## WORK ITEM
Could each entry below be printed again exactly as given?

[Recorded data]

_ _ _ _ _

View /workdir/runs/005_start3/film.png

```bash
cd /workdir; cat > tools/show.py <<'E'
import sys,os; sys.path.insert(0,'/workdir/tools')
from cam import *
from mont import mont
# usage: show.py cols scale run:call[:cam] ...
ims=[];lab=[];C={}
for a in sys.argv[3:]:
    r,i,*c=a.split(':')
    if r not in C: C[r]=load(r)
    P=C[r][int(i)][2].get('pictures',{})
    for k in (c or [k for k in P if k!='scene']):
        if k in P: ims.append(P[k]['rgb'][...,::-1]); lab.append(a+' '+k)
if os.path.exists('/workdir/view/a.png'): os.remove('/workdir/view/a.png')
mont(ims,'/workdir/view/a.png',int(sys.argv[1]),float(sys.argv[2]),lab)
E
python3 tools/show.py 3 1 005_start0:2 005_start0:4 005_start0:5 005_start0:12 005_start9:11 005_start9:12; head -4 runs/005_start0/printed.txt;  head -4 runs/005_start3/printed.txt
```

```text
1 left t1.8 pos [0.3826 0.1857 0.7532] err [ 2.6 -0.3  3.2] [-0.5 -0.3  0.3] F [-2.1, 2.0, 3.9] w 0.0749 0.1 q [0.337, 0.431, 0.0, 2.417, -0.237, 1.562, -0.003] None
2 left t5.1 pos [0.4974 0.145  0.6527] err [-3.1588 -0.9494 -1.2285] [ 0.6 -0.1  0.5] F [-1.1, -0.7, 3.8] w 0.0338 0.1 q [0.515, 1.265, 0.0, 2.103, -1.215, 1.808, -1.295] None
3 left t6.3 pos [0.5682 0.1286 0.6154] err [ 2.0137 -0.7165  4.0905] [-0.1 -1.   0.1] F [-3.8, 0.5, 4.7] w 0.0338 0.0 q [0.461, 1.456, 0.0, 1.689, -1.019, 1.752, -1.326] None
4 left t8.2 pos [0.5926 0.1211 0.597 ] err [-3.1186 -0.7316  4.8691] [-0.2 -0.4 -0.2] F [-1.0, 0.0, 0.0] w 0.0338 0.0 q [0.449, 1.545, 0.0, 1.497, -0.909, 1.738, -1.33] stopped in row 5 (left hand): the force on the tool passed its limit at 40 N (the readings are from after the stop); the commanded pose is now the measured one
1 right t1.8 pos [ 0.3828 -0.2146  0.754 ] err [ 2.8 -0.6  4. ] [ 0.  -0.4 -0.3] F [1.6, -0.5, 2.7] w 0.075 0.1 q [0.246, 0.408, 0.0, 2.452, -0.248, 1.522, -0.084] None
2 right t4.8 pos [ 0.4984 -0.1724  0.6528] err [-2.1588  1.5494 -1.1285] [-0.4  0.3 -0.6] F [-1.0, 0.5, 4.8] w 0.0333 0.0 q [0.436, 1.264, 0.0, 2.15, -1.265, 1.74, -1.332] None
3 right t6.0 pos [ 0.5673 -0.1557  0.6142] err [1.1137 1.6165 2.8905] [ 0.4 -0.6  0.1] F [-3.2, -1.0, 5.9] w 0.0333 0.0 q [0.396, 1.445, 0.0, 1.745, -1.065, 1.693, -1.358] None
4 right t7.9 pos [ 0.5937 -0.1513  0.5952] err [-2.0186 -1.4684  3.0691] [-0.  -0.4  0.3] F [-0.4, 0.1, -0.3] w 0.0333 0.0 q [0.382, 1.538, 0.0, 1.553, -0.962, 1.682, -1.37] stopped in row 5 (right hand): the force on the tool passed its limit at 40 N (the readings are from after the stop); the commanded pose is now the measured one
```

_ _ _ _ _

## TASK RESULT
View /workdir/runs/005_start3/film.png

```bash
cd /workdir; cat > tools/show.py <<'E'
import sys,os; sys.path.insert(0,'/workdir/tools')
from cam import *
from mont import mont
# usage: show.py cols scale run:call[:cam] ...
ims=[];lab=[];C={}
for a in sys.argv[3:]:
    r,i,*c=a.split(':')
    if r not in C: C[r]=load(r)
    P=C[r][int(i)][2].get('pictures',{})
    for k in (c or [k for k in P if k!='scene']):
        if k in P: ims.append(P[k]['rgb'][...,::-1]); lab.append(a+' '+k)
if os.path.exists('/workdir/view/a.png'): os.remove('/workdir/view/a.png')
mont(ims,'/workdir/view/a.png',int(sys.argv[1]),float(sys.argv[2]),lab)
E
python3 tools/show.py 3 1 005_start0:2 005_start0:4 005_start0:5 005_start0:12 005_start9:11 005_start9:12; head -4 runs/005_start0/printed.txt;  head -4 runs/005_start3/printed.txt
```

```text
1 left t1.8 pos [0.3826 0.1857 0.7532] err [ 2.6 -0.3  3.2] [-0.5 -0.3  0.3] F [-2.1, 2.0, 3.9] w 0.0749 0.1 q [0.337, 0.431, 0.0, 2.417, -0.237, 1.562, -0.003] None
2 left t5.1 pos [0.4974 0.145  0.6527] err [-3.1588 -0.9494 -1.2285] [ 0.6 -0.1  0.5] F [-1.1, -0.7, 3.8] w 0.0338 0.1 q [0.515, 1.265, 0.0, 2.103, -1.215, 1.808, -1.295] None
3 left t6.3 pos [0.5682 0.1286 0.6154] err [ 2.0137 -0.7165  4.0905] [-0.1 -1.   0.1] F [-3.8, 0.5, 4.7] w 0.0338 0.0 q [0.461, 1.456, 0.0, 1.689, -1.019, 1.752, -1.326] None
4 left t8.2 pos [0.5926 0.1211 0.597 ] err [-3.1186 -0.7316  4.8691] [-0.2 -0.4 -0.2] F [-1.0, 0.0, 0.0] w 0.0338 0.0 q [0.449, 1.545, 0.0, 1.497, -0.909, 1.738, -1.33] stopped in row 5 (left hand): the force on the tool passed its limit at 40 N (the readings are from after the stop); the commanded pose is now the measured one
1 right t1.8 pos [ 0.3828 -0.2146  0.754 ] err [ 2.8 -0.6  4. ] [ 0.  -0.4 -0.3] F [1.6, -0.5, 2.7] w 0.075 0.1 q [0.246, 0.408, 0.0, 2.452, -0.248, 1.522, -0.084] None
2 right t4.8 pos [ 0.4984 -0.1724  0.6528] err [-2.1588  1.5494 -1.1285] [-0.4  0.3 -0.6] F [-1.0, 0.5, 4.8] w 0.0333 0.0 q [0.436, 1.264, 0.0, 2.15, -1.265, 1.74, -1.332] None
3 right t6.0 pos [ 0.5673 -0.1557  0.6142] err [1.1137 1.6165 2.8905] [ 0.4 -0.6  0.1] F [-3.2, -1.0, 5.9] w 0.0333 0.0 q [0.396, 1.445, 0.0, 1.745, -1.065, 1.693, -1.358] None
4 right t7.9 pos [ 0.5937 -0.1513  0.5952] err [-2.0186 -1.4684  3.0691] [-0.  -0.4  0.3] F [-0.4, 0.1, -0.3] w 0.0333 0.0 q [0.382, 1.538, 0.0, 1.553, -0.962, 1.682, -1.37] stopped in row 5 (right hand): the force on the tool passed its limit at 40 N (the readings are from after the stop); the commanded pose is now the measured one
```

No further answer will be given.